Ryan's Weekly Roundup

The return to daily routine after an inspiring journey is a challenge of focused excitement, taking the energy of the journey and channeling it to the tasks at hand. This is definitely the case since my return from he Art and Code conference at Carnegie Mellon I attended last weekend.  There’s so much I want to study and experiment with but my focus now must be our industry project and other projects that are nearing the end of their development cycle.  

As we begin our last month of the semester, our activities are focused on refinement, refinement of concepts, technologies, and tasks.  Concurrent with the pressures of the industry projects, one of our projects from last semester, Fluxus, has received significant attention from the arts community and we have reopened those files to refine that project as well. Fluxus was created in about 3 weeks, so naturally there are some bumps that need smoothing and some tweaks we want to make after seeing people use it.
 
The notion of refinement in creative practice is imperative.  The artistic mind is explosive – bursting with ideas. But the successful creative mind is both explosive and focused, both the visionary and the doer. The creative mind fluidly shifts gears from breadth thinking to depth thinking, from what to how. It is the process of refinement. As any ‘maker’ of things knows, no matter the medium, the success of a project is in the details. It’s the refinement of the details that differentiates professional work from amateur work; it’s what makes a good project a great project.

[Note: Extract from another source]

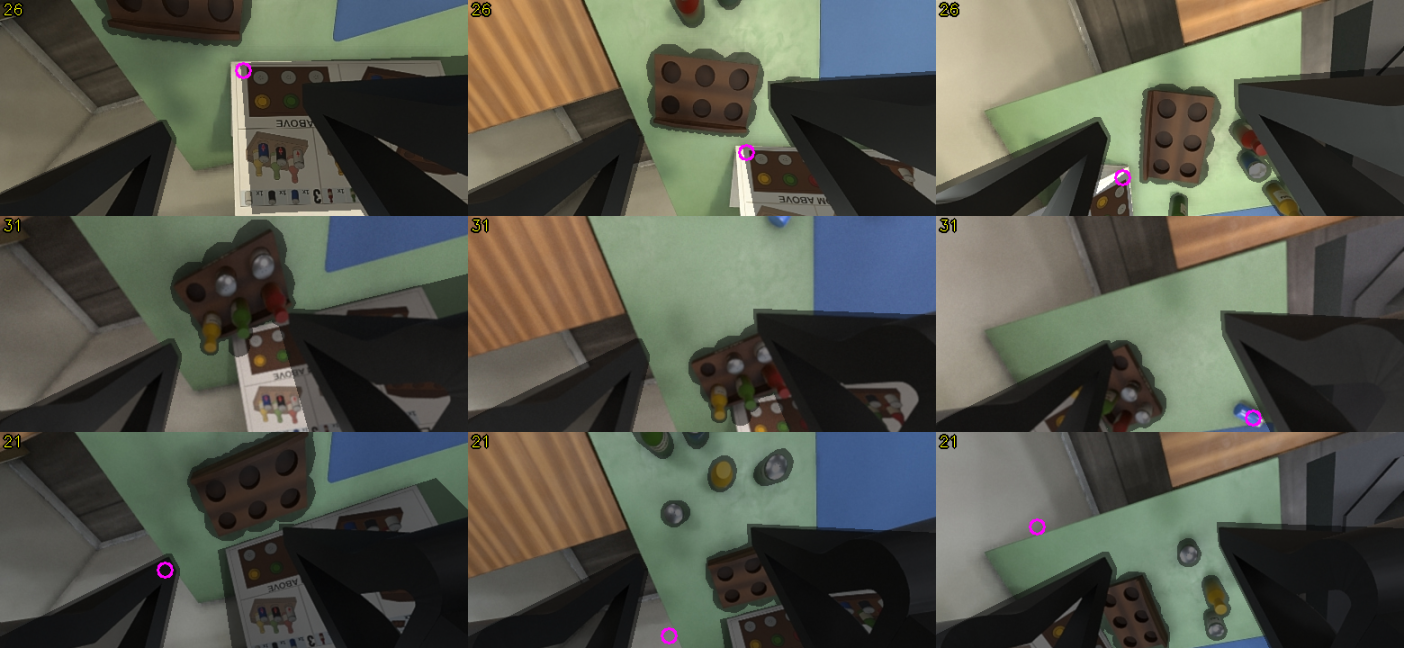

With my industry project the process of refinement has been illuminating. At the beginning of the semester we presented a very concrete, somewhat simple, concept to our client and were encouraged to pursue a more abstract route. We went far down the path of abstraction; through discussion our client reinforced the need to anchor it in a more grounded experience. We have now refined our concept to combine elements of both our previous ideas.  

It has been a natural process that evolved from extreme ‘breadth thinking’. Now the challenge is switching gears to depth thinking and bringing our concept to fruition.  Perhaps I’m being a little presumptuous, as we haven’t presented our third iteration to our client yet –we may still have to go back to the drawing board. Nevertheless, I feel confident that we are getting closer. The key however, is to be simultaneously iterating on concepts while developing an adaptable technological infrastructure, while refining you are also building. The capacity to work on the infrastructure while still shaping the vision when working with a deadline is fundamental to the success of adapting to change during the development process.

Harnessing the explosive power of art and the focused energy of creation is the epitome of refinement in both practice and product.

Ryan Nadel is a first year student in the MDM program.